Showing posts with label Jonathan Swift. Show all posts
Showing posts with label Jonathan Swift. Show all posts

August 25, 2019

Litter.

After writing the last post and creating a new tag "littering," I launched into the enterprise of adding the tag retrospectively, through the whole 15-year archive of this blog. Soon enough, I saw I was creating a parallel tag. There already was a tag "litter," so I had to work to get rid of the new tag.

I don't want my blog littered with duplicative tags. So the tag — the good old tag — is "litter."

I hadn't used it consistently, since I'd forgotten I had it. Just now, I added it to a few old things, including that post about Professor Amy Wax 2 days ago, which included The New Yorker's paraphrase of her saying "that white people litter less than people of color."

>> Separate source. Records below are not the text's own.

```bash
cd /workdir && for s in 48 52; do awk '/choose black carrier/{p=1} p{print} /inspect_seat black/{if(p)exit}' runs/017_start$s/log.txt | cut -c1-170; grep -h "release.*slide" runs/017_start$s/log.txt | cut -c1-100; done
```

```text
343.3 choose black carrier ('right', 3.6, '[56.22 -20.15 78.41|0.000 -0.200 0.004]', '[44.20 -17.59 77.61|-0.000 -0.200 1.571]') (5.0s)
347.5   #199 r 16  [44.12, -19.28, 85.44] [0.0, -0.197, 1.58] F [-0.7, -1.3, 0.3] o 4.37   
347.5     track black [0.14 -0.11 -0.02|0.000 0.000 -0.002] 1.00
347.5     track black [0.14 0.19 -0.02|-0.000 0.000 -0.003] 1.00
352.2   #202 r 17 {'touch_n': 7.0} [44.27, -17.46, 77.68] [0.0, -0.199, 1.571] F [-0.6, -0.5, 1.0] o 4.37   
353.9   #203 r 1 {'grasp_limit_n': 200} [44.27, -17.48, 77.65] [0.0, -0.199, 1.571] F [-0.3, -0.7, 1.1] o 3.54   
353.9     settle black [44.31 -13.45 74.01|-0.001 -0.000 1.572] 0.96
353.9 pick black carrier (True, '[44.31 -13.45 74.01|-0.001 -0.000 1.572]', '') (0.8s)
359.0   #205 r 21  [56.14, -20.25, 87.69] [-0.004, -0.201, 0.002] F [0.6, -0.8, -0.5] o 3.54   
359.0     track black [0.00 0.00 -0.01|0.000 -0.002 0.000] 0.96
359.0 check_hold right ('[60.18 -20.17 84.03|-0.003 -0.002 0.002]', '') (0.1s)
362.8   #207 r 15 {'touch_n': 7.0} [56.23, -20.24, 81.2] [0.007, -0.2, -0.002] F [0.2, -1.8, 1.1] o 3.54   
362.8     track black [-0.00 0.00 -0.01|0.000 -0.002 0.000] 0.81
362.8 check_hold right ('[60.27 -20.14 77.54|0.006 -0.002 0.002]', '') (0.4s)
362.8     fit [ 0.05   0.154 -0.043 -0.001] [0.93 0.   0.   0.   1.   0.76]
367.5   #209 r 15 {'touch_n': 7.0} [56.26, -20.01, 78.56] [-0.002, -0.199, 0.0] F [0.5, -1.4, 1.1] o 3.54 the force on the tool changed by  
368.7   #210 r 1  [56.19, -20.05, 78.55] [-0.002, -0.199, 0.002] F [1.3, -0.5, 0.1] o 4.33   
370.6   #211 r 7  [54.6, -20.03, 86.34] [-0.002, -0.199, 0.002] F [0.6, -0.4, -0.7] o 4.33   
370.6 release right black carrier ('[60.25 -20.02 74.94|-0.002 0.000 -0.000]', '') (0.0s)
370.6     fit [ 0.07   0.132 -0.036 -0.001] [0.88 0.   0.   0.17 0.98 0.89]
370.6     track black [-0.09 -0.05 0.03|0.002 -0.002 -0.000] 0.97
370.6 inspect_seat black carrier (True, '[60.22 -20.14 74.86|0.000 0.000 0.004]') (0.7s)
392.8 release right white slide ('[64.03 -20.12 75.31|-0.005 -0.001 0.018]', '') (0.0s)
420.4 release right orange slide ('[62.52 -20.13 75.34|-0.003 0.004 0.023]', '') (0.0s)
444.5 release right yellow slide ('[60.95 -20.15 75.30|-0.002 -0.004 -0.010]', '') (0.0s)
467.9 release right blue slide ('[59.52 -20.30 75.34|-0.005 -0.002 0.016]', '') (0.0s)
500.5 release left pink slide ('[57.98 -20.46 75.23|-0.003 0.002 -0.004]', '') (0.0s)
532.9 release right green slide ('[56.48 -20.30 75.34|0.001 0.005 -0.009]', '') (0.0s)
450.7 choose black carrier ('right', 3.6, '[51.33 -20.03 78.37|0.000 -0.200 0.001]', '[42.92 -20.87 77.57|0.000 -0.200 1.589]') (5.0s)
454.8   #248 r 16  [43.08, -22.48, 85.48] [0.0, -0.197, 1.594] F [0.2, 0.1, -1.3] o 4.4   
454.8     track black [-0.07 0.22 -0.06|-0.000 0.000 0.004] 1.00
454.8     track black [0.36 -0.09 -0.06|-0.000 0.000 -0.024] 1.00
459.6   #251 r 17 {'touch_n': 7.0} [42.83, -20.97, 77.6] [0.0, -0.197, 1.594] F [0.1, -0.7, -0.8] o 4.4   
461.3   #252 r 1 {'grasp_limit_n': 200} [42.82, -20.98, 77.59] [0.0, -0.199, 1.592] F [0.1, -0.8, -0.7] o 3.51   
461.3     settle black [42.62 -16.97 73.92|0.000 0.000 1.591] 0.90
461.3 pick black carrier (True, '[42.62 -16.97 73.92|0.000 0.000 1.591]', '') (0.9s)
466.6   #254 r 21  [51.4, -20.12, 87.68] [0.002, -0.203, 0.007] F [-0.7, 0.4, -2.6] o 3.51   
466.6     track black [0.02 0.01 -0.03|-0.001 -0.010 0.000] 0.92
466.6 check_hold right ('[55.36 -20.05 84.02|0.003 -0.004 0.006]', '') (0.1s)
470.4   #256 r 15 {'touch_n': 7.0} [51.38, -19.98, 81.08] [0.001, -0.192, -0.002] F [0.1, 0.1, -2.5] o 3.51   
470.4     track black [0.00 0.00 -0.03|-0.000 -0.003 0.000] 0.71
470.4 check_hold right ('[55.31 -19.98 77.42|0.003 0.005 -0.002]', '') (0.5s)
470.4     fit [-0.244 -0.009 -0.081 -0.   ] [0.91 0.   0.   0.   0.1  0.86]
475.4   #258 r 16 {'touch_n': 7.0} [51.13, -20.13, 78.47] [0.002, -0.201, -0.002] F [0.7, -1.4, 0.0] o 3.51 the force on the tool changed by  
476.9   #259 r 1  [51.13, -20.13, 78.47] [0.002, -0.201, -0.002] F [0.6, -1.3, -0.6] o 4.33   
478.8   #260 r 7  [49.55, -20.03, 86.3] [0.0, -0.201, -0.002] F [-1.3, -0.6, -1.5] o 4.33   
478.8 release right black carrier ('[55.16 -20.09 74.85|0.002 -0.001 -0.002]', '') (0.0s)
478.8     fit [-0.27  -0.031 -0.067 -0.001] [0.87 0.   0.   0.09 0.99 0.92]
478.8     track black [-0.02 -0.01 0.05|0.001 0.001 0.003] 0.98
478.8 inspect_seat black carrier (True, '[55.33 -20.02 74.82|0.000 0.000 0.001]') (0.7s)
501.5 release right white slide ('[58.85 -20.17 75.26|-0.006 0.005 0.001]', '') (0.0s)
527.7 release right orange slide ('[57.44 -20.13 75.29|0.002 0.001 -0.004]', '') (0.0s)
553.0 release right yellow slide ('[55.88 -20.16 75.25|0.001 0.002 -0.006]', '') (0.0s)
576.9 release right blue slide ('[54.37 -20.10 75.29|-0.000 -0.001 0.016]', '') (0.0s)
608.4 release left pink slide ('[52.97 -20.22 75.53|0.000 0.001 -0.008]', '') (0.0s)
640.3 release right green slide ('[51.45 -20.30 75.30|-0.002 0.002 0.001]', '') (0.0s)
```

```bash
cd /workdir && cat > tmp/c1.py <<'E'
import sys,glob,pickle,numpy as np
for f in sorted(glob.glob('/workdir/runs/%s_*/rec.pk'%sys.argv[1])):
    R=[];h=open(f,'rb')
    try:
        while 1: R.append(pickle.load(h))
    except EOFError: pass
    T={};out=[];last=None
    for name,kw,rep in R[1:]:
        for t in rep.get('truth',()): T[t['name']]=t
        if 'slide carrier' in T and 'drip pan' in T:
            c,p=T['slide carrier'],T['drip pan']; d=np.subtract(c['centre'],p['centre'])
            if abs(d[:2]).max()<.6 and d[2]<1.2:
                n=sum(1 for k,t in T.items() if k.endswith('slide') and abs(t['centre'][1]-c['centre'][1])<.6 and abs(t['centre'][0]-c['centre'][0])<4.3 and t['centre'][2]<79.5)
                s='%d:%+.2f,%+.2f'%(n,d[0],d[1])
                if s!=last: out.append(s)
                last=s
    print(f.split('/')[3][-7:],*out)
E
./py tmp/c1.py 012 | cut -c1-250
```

What Wax actually said was that French children "wouldn’t dream of creating a ruckus, just like they wouldn’t dream of littering." Then the New Yorker interviewer, Isaac Chotiner, prodded her with the question "So white French kids wouldn’t dream of littering, you mean?" She answered in an indirect way that reinforced her position that she's talking about culture:
Well, certainly, in Germany, I don’t think they would. I’ve seen them being upbraided on the street for doing that by other people. I just think there are differences in behavior that track culture, that track nationality. They’re not perfect. There’s a range. If you want to deny that they exist, you know.... [Laughs.]
She didn't agree with the absurd idea that the tendency to litter is inborn and race-based! I remember back in the 1950s, I saw litter all along the roadways where I lived (in Delaware, amongst white people). I felt really bad about it, and it seemed hopeless. But Americans decided to turn things around and we did. And look at England. The American humorist David Sedaris frequently writes about his public-service work picking up litter near his home in England.

From "Let's Explore Diabetes With Owls":
I find a half-empty box of doughnuts and imagine it flung from the dimpled hand of a dieter, wailing, “Get this away from me.” Perhaps the jumbo beer cans and empty bottles of booze are tossed for a similar reason. It’s about denial, I tell myself, or, no, it’s about anger, for isn’t every piece of litter a way of saying “fuck you”?
So click on the "litter" tag. There's some good stuff in there, including litter at the Wisconsin protests (and discussion of the folk belief that left wingers litter and right wingers leave a place cleaner than they found it), litter on Mount Everest, the old Arlo Guthrie song line "What were you arrested for?," the "Garden Spicer" project, and the concept of "hipster litter."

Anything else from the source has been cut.